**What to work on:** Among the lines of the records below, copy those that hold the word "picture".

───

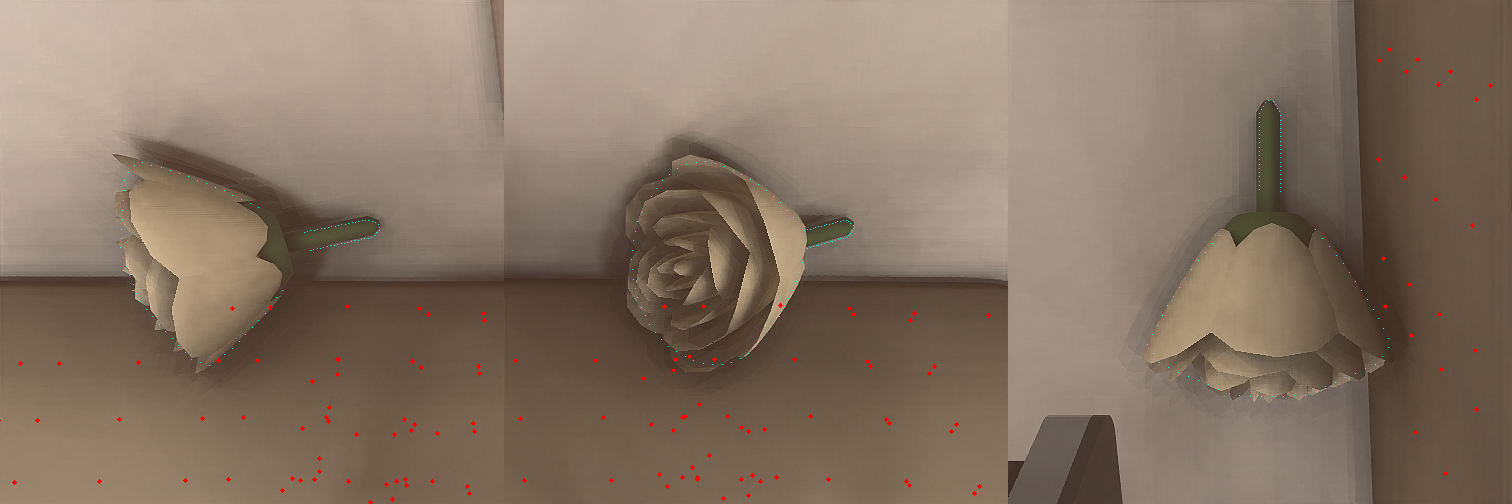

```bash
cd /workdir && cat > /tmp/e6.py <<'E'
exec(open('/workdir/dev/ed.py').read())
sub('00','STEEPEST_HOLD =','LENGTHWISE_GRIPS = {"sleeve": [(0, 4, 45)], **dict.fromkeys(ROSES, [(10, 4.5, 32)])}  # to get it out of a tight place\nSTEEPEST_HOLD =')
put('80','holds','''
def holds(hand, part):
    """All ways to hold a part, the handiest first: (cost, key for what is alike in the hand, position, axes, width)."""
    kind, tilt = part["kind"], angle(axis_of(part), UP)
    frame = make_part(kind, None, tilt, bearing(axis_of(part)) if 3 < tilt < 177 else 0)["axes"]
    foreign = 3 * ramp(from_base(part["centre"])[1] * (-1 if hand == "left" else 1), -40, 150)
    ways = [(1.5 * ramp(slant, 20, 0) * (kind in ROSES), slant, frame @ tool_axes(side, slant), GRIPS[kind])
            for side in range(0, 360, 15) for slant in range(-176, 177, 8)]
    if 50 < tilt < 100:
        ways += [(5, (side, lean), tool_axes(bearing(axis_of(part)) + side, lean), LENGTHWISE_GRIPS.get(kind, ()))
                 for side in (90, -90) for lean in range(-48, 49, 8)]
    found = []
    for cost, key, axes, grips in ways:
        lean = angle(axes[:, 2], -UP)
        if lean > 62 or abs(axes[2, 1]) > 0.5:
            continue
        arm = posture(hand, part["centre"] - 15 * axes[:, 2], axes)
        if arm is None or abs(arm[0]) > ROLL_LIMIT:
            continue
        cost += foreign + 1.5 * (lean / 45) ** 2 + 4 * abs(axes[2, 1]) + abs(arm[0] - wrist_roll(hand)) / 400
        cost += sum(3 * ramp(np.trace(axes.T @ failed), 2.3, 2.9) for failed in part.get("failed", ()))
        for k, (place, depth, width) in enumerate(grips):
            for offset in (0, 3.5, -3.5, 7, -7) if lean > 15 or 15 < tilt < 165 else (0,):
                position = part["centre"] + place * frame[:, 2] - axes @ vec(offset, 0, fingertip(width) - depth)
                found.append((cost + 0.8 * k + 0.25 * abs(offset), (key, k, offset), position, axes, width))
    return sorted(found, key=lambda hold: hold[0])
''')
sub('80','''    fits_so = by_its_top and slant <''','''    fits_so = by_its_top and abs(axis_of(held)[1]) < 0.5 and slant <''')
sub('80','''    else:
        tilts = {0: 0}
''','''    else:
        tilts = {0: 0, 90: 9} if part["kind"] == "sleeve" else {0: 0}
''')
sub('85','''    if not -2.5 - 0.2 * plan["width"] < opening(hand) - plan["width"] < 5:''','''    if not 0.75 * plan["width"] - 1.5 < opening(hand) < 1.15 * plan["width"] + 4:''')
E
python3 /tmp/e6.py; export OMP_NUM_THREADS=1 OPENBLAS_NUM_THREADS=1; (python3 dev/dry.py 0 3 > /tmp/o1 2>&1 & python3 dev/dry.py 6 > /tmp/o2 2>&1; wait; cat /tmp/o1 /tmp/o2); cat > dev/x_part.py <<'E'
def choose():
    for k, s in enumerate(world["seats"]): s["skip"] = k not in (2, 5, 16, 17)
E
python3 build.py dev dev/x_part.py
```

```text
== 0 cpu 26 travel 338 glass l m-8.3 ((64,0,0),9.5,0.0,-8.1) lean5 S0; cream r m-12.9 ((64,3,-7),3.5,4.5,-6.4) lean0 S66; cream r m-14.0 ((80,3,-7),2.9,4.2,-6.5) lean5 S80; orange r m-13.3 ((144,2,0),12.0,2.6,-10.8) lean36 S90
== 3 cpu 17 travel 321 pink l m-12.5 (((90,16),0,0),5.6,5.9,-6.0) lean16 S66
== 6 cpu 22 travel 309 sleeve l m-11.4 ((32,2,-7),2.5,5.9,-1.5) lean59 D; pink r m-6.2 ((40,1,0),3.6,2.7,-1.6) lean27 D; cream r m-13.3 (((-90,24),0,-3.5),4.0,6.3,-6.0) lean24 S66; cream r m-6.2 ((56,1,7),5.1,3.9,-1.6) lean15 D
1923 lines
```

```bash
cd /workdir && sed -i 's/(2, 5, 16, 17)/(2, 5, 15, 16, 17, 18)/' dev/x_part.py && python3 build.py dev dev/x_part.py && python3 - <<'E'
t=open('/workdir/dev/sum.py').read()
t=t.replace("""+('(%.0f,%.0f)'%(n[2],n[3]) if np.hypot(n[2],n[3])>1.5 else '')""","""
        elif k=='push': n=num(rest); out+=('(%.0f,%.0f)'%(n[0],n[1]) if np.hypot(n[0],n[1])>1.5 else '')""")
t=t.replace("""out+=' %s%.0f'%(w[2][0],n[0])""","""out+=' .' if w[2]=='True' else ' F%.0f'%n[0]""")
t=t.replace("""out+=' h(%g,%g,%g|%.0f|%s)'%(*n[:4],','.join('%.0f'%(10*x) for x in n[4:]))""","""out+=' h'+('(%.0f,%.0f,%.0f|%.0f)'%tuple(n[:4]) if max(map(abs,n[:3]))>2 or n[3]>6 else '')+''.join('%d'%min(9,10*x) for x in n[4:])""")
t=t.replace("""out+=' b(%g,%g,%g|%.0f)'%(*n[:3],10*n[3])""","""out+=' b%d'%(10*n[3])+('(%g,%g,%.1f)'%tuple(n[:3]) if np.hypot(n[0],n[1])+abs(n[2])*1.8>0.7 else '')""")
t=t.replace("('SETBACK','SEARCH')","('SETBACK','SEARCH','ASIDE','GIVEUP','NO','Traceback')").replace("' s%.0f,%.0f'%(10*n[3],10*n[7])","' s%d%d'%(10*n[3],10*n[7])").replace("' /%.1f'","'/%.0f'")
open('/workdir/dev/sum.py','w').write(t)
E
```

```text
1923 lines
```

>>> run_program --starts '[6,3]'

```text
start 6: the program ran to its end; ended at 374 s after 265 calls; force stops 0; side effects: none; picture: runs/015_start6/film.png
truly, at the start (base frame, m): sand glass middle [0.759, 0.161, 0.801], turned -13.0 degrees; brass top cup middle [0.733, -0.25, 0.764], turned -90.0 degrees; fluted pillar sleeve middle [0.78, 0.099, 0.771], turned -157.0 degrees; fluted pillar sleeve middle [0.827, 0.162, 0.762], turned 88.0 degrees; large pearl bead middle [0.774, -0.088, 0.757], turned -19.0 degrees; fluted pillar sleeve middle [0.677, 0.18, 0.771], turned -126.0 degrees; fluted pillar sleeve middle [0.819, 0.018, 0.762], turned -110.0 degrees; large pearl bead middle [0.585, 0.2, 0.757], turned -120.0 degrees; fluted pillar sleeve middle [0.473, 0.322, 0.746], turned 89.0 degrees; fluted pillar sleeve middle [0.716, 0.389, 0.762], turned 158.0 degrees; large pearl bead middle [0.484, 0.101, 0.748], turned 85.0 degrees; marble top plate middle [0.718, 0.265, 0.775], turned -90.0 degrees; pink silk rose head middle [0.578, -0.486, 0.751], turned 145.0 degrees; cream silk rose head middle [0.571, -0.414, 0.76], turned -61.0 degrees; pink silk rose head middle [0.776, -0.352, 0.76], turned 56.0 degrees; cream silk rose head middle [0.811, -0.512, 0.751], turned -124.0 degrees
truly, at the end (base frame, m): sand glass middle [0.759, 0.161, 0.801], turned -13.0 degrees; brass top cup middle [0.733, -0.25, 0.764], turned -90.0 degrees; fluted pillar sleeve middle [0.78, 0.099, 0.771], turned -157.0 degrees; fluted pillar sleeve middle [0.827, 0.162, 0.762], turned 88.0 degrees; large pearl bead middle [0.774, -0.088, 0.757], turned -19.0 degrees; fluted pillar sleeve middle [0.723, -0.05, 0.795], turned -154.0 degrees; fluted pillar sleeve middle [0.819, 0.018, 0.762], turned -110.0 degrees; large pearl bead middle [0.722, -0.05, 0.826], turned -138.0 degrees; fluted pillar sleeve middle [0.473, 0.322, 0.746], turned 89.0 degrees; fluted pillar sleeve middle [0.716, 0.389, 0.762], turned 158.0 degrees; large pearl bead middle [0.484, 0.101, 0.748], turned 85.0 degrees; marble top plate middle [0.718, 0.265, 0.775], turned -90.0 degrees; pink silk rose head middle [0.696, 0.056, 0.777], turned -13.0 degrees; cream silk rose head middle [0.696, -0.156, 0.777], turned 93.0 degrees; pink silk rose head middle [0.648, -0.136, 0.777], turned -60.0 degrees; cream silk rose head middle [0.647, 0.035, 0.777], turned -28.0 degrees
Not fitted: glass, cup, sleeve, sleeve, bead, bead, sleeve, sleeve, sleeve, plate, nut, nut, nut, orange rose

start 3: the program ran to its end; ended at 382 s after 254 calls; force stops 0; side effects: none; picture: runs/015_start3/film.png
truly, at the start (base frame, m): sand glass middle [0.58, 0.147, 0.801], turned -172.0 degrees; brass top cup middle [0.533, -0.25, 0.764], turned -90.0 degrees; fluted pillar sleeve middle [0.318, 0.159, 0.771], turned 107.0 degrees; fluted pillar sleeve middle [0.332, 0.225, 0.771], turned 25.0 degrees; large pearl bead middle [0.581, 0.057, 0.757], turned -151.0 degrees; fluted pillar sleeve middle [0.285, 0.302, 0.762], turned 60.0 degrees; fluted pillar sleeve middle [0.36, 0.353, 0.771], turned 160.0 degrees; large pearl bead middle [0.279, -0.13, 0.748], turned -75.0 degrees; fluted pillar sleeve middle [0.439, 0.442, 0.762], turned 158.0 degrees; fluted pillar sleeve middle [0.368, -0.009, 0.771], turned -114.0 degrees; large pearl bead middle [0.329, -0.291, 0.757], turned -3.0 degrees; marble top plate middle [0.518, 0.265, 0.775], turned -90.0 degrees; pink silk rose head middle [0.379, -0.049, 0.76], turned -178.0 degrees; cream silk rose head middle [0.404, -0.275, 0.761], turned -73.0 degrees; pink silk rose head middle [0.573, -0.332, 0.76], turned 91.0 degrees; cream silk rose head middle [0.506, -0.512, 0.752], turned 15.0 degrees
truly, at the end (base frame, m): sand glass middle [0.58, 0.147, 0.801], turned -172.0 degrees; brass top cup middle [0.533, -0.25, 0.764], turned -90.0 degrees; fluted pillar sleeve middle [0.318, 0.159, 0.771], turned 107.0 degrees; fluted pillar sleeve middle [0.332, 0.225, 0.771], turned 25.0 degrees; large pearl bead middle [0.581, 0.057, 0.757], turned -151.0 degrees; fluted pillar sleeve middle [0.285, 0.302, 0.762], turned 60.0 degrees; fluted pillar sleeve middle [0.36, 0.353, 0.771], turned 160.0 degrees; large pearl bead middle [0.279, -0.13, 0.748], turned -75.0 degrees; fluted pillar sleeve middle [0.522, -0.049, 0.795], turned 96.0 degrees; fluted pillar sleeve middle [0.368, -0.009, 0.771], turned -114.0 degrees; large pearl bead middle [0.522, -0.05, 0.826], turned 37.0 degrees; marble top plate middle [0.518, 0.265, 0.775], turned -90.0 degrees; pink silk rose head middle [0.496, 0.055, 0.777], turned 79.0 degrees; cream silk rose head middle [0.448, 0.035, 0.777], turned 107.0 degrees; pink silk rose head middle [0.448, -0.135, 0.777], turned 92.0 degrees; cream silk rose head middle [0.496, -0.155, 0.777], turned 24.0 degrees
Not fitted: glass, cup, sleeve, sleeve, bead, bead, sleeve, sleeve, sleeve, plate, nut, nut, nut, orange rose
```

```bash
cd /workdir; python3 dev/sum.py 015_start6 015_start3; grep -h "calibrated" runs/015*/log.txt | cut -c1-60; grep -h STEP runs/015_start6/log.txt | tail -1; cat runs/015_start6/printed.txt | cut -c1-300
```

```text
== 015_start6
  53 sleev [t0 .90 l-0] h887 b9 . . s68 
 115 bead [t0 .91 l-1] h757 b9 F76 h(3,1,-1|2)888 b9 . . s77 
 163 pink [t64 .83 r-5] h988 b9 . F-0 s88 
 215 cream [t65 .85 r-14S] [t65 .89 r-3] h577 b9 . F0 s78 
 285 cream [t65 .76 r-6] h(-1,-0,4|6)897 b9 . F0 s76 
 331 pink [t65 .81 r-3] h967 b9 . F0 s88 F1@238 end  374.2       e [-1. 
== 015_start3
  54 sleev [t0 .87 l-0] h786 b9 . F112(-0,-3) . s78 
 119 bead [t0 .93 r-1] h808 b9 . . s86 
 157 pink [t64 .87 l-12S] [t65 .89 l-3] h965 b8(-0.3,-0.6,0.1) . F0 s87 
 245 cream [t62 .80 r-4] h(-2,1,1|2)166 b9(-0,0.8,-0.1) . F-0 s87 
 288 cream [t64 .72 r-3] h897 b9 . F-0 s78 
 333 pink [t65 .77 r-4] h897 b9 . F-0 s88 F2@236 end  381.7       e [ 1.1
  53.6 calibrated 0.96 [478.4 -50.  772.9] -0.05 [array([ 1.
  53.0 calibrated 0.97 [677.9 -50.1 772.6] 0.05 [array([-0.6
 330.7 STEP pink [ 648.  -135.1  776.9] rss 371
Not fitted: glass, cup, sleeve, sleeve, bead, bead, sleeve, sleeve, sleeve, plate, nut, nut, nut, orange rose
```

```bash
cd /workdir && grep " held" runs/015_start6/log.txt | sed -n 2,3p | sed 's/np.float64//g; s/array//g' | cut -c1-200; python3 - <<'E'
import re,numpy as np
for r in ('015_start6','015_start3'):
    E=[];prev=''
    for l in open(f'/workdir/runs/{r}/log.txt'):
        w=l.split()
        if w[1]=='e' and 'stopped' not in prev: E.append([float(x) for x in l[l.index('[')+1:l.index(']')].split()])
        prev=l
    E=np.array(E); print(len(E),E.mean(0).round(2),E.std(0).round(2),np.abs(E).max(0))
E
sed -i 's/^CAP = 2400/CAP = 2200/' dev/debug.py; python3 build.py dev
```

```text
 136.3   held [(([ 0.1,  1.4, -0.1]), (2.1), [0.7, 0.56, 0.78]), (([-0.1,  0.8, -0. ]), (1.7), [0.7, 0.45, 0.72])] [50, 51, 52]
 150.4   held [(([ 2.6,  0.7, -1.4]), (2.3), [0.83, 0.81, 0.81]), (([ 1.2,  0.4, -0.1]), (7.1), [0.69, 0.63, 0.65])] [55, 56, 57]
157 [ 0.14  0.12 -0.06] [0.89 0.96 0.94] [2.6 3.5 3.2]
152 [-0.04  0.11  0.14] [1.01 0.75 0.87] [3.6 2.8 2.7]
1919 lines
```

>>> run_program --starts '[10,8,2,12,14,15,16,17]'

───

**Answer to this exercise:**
start 6: the program ran to its end; ended at 374 s after 265 calls; force stops 0; side effects: none; picture: runs/015_start6/film.png
start 3: the program ran to its end; ended at 382 s after 254 calls; force stops 0; side effects: none; picture: runs/015_start3/film.png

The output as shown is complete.